Now the real giveaway that this is a protectionist measure that has nothing to do with public health is that the price is not being increased by a tax, it is being increased by outlawing price competition; all of the extra that you will pay will go straight to the retailers and suppliers.
They will be coining it. The worst possible thing that could happen for them is that they have slightly reduced sales rewarded with massively increased profit margins. But I’m not at all sure that the sales will be depressed for long.

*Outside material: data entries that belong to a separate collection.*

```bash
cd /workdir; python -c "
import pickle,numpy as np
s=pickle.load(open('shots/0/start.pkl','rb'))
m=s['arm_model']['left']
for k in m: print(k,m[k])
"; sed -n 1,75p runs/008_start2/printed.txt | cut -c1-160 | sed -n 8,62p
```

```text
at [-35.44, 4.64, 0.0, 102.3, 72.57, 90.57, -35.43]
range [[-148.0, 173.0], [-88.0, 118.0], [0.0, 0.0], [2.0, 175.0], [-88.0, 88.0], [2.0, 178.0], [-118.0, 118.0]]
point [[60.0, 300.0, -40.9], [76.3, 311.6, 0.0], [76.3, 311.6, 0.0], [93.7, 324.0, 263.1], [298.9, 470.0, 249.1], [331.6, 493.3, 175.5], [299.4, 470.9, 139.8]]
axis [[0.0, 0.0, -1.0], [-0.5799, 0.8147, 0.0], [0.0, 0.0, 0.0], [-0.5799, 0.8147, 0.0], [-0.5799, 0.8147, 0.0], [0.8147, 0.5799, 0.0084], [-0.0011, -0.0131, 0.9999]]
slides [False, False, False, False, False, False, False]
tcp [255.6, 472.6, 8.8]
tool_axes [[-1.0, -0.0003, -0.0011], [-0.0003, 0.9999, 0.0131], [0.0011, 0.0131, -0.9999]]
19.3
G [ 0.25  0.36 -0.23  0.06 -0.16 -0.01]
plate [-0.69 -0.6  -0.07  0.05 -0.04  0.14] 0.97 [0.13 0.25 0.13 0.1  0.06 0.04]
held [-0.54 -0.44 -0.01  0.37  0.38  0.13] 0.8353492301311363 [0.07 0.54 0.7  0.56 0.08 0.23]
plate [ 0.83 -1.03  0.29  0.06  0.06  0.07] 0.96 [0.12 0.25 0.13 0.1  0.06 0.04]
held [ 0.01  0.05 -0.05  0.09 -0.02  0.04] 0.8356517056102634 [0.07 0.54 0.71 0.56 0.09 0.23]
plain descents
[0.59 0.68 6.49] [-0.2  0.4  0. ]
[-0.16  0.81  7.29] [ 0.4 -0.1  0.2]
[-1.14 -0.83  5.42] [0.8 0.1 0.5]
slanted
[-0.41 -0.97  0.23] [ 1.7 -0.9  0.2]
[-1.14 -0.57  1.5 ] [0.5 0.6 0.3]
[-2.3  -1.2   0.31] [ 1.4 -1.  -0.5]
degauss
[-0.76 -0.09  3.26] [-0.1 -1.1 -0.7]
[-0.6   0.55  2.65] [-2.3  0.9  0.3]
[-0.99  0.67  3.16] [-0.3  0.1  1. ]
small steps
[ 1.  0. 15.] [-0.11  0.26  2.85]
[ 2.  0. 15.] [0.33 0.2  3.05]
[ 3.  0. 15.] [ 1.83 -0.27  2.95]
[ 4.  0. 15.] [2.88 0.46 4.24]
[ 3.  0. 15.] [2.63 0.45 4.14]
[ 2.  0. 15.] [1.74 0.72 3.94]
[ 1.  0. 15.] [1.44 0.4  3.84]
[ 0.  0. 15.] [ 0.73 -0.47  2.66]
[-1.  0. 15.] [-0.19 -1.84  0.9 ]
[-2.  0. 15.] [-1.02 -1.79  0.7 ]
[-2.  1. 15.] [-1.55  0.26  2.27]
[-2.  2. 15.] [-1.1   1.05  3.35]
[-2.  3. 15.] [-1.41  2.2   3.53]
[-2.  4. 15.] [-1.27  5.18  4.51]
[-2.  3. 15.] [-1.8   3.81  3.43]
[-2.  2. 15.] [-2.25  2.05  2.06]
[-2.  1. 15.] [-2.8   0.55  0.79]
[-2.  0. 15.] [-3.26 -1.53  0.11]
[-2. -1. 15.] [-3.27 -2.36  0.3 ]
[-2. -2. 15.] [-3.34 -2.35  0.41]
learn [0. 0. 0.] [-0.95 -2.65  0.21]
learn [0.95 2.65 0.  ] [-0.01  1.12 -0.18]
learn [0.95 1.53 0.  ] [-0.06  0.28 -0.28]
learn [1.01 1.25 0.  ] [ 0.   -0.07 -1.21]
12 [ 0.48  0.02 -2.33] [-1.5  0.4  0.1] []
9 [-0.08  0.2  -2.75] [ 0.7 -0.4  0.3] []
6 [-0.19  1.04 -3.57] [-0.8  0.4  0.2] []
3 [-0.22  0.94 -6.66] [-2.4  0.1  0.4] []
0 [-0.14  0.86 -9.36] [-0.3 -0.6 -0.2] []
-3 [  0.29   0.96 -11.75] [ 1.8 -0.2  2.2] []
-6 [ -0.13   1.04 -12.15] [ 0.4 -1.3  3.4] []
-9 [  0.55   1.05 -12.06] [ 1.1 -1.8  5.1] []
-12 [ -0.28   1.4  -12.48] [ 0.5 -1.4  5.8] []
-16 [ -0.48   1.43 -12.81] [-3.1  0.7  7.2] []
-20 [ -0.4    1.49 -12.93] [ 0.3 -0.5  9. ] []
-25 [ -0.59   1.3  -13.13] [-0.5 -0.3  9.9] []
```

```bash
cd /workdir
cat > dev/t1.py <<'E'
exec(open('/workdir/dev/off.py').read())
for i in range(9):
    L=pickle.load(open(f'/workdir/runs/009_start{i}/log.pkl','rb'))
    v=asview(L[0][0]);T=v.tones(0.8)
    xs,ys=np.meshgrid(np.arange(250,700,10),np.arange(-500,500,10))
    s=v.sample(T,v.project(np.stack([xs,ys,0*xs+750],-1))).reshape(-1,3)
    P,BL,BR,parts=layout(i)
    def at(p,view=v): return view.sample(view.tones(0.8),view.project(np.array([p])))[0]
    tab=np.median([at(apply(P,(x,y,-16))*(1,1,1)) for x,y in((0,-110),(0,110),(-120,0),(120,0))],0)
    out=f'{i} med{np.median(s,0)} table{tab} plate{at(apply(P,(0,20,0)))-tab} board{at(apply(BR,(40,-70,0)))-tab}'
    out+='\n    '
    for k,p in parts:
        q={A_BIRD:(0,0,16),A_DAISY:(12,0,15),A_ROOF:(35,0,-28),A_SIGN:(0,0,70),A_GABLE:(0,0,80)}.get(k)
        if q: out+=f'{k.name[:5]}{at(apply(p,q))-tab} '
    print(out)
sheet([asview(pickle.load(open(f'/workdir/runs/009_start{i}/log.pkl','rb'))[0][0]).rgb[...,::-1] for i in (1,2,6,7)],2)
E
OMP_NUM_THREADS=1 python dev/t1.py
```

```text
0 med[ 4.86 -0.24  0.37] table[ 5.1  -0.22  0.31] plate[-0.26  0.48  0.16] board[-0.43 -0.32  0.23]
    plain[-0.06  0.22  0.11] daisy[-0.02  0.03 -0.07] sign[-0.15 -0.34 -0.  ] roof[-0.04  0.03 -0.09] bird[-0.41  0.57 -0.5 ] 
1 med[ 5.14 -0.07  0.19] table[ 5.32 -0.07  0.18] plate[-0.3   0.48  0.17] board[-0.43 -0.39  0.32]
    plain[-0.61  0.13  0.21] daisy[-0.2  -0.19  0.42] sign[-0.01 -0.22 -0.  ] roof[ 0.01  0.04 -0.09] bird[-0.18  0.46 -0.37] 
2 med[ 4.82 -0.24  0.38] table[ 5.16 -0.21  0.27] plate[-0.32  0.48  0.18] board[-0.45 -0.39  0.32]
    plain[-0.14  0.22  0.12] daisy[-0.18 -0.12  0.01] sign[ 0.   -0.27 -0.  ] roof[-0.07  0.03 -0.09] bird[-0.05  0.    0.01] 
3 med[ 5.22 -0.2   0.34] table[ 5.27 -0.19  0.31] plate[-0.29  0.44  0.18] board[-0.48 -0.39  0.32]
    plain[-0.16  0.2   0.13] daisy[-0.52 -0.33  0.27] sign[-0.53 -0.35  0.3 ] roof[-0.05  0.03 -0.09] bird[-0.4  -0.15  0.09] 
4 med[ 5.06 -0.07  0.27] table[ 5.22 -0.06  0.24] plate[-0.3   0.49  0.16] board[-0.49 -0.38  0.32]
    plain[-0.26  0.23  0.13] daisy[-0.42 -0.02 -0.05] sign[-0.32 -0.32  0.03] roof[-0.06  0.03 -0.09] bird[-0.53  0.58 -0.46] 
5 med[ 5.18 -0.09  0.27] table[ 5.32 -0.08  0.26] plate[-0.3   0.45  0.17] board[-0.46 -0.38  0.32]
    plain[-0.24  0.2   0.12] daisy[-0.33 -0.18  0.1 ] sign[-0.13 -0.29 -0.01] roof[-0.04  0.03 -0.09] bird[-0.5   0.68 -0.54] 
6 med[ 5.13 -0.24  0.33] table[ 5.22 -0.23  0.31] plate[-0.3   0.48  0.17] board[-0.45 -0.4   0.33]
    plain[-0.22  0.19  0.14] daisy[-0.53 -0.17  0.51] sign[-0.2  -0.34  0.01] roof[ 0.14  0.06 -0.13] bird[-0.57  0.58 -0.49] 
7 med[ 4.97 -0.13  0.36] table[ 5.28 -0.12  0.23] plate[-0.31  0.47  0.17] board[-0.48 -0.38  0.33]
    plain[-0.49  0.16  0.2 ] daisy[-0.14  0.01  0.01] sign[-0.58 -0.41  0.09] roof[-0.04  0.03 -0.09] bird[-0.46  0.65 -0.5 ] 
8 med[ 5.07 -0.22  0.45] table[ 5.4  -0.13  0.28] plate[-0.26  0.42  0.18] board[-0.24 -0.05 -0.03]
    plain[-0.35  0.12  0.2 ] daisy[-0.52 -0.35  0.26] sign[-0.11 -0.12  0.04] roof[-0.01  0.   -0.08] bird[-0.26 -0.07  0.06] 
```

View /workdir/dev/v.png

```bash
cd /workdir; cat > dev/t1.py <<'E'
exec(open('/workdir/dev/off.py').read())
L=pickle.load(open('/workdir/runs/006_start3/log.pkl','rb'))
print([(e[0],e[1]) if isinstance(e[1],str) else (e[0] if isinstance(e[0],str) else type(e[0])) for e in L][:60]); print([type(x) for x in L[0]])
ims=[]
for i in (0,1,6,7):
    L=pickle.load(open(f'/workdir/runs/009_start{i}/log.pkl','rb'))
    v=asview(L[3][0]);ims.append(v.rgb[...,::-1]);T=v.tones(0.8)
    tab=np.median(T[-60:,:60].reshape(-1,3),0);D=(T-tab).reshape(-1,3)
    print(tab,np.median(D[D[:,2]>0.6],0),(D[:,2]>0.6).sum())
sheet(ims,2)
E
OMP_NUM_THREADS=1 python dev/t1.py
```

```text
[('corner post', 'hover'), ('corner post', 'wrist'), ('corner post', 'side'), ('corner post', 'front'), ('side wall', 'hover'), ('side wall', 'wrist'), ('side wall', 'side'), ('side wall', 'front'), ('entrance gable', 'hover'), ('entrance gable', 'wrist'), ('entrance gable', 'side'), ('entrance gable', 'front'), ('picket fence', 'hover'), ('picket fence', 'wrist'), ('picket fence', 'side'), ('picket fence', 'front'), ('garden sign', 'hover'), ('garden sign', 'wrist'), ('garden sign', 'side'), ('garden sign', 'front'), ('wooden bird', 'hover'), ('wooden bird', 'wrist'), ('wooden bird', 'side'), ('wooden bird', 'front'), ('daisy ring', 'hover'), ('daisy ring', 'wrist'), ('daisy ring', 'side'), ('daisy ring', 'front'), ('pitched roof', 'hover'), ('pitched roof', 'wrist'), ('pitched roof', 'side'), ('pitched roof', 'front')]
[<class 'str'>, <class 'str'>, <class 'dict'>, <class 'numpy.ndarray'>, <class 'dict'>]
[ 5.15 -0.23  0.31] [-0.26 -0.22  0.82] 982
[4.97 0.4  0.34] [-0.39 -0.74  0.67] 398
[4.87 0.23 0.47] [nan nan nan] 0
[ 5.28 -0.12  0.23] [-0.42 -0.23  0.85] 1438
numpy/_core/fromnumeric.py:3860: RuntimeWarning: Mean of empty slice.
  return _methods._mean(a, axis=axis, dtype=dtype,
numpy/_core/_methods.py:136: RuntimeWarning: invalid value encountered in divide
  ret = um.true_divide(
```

In modern marketing, aside from higher prices sometimes actually stimulating higher sales, retailers have a whole host of devious ways to trick us into buying more than we really want. That brings me to BOGOF. That stands for Buy One, Get One Free. If you look around your local supermarket you will notice that you don’t seek 50 or whatever precent off any more on many products. Instead, you will much often see Buy One, Get One Free. That’s objectively a worse deal for consumers, you have to buy two products to get the discount. But the retailers have worked out that consumers subconsciously saw the lowering of price as a signal that it was a lower-quality product.
The same thing, but phrased differently, with a requirement to buy two units – Buy One, Get One Free shifts far more units and makes far more profits.
Now that retailers will have much bigger profits, they will also have the cash and the motivation to work out devious marketing tricks to persuade people to buy more booze. It might take them a while, but with such huge profits to be made, and a guarantee that nobody can undercut them on price, you can be sure that they will work it out.
I doubt if this measure will do much for alcoholism in the long term, but you can be certain that it will create another entrenched politically-protected cartel, and that’s not a good thing.